Mr Carty (54), from Ballymote, Co Sligo, joined the Garda at the age of 19, and went on to serve in its Special Detective Unit and lead the National Drugs Unit. He was also assistant commissioner in charge of the Northern Region until 2002, when he took over in Dublin.

He jumped at the chance to work in Sarajevo, which he calls a "wonderful, safe city", but he does not play down the task he faces in reforming Bosnia's law enforcers.

"At the state level the system is totally dysfunctional," he says, of a country whose Serb, Croat and Muslim officials frequently refuse to co-operate. Often prickly relations with neighbouring Serbia-Montenegro also hamper crime fighting.

"There is practically no sharing of intelligence information. That makes addressing organised crime so hard, because it transcends local and international boundaries, while police co-operation doesn't." And Bosnia is the suspected home to some high-profile criminals.

The international community's High Representative for Bosnia, Mr Paddy Ashdown, sacked 59 government officials earlier this year for obstructing the capture of war crimes suspects, including wartime Bosnian Serb leader Mr Radovan Karadzic.

He and his military ally, Gen Ratko Mladic, are believed to spend at least some of their time on Bosnian Serb territory, probably in the remote, mountainous region bordering Serbia-Montenegro, where they are widely regarded as national heroes.

"Those who are now most wanted, like Karadzic and Mladic, were formerly the most senior people and they still wield lots of political power in Republika Srpska," Mr Carty says, referring to the Serb-run section of Bosnia. "The police on the ground need to be confident that they have a political endorsement to act against these people, so a big change of mindset is needed." Police methods also have to change.

"Intelligence isn't good enough, and operations are cumbersome. They'll mobilise 300 people to surround a village to catch one person.

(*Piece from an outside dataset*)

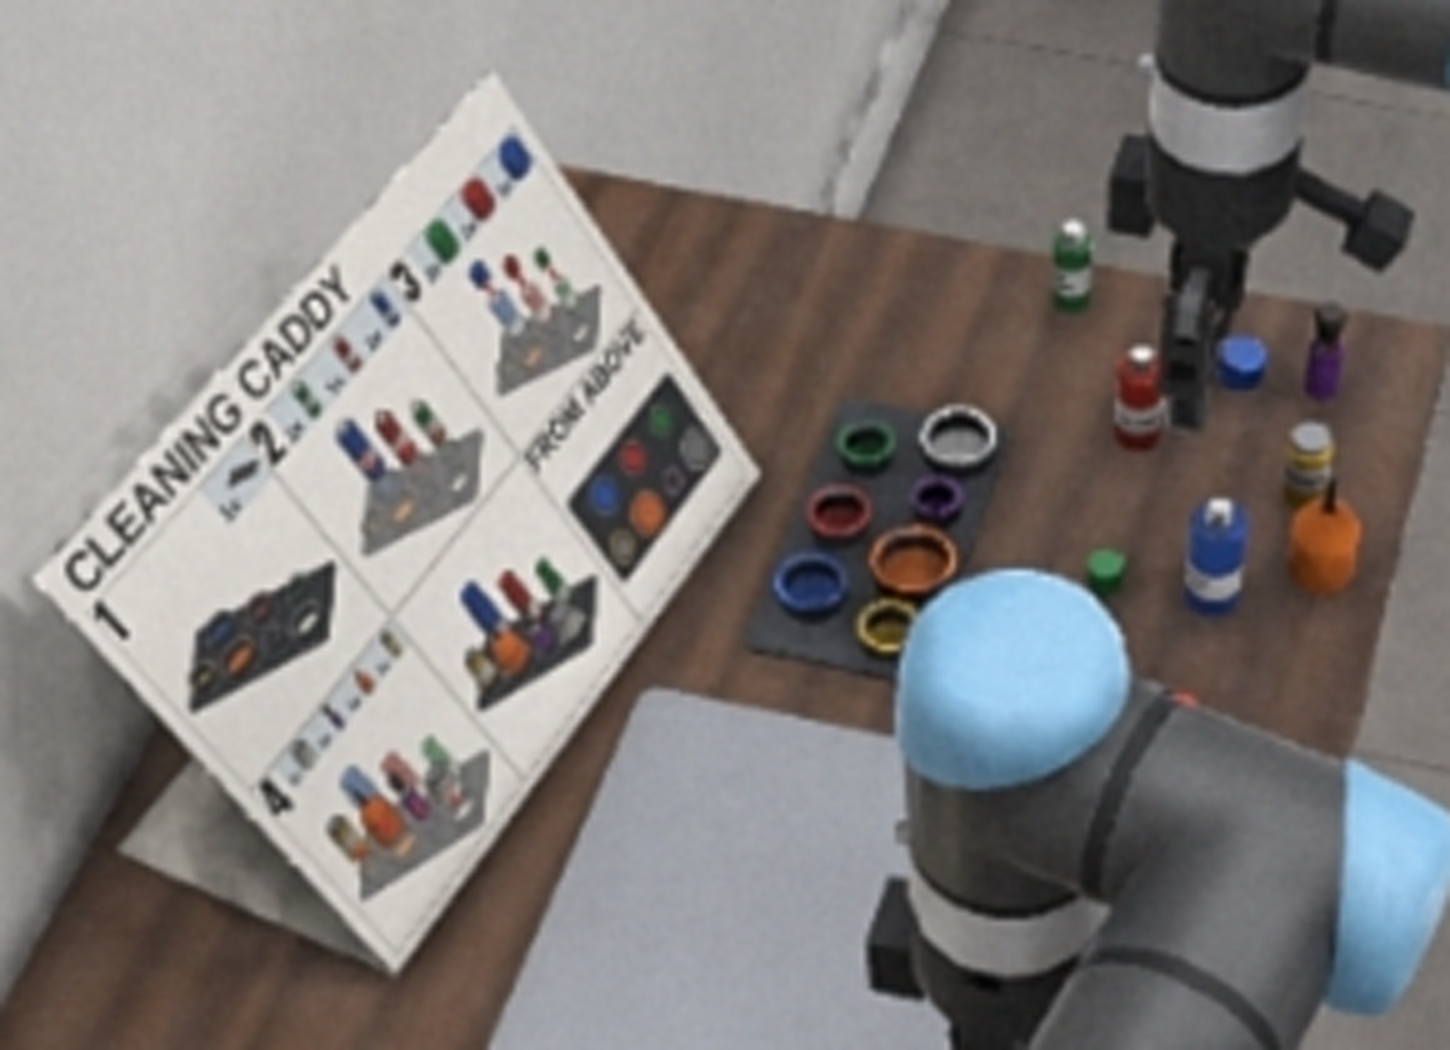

In modern policing you'd look at having a team of 10-12 people hit a house fast, in and out." Such overblown operations cannot fail to alert suspects - through their loyal networks of scouts and contacts - to an impending police strike, Mr Carty says.

He hopes many of these problems will be addressed by the State Investigation and Protection Agency, a department he is helping establish and which he says "desperately needs to work if we are serious about policing here." It will have responsibility for trying to arrest war crimes suspects and tackling their allies in organised crime, who make fortunes trafficking drugs, arms, stolen cars and even people through Bosnia and on towards the West.

It will also have to work closely with the EU's new 7,000-strong peacekeeping force, if the likes of Mladic and Karadzic are to end up in custody, and lend a massive boost to Bosnia's bid for eventual membership of NATO and the EU.

With about two-thirds of the EU force made up of NATO peacekeepers currently in place, Mr Carty sees few problems in today's handover of security duties. "It has to work - the EU can't come down here talking about coherence and accountability if we can't be coherent ourselves. We have to put forward a united front. The situation here isn't perfect but, by God, there's been a hell of a lot of progress, and there's no reason why it won't continue. I see no appetite for going back to war."